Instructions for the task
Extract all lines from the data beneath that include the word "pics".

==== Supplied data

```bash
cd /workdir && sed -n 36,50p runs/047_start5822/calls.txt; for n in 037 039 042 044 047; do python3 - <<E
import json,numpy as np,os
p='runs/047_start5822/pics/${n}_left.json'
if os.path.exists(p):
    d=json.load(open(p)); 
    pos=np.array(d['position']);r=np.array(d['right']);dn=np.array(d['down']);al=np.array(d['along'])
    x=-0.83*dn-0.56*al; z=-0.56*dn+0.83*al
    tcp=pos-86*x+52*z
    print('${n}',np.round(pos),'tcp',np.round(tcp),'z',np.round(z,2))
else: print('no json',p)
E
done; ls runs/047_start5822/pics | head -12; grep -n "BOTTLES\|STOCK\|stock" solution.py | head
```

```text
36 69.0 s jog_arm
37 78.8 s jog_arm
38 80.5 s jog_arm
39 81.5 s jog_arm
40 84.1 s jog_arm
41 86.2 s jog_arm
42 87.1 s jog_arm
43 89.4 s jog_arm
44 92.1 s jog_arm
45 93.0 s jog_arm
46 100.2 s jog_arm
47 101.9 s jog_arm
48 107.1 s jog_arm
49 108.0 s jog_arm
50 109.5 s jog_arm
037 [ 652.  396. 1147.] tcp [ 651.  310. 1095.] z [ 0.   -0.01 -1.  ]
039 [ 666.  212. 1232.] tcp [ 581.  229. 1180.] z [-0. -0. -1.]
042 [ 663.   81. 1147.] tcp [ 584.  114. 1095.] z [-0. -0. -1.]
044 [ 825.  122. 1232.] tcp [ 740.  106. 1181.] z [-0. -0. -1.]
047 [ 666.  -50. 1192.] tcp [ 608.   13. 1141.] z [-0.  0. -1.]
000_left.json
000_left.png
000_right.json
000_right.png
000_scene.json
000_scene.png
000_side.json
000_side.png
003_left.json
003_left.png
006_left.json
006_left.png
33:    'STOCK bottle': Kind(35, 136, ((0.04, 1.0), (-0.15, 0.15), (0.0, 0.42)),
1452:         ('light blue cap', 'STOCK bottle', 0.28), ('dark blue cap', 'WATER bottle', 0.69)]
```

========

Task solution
p='runs/047_start5822/pics/${n}_left.json'
done; ls runs/047_start5822/pics | head -12; grep -n "BOTTLES\|STOCK\|stock" solution.py | head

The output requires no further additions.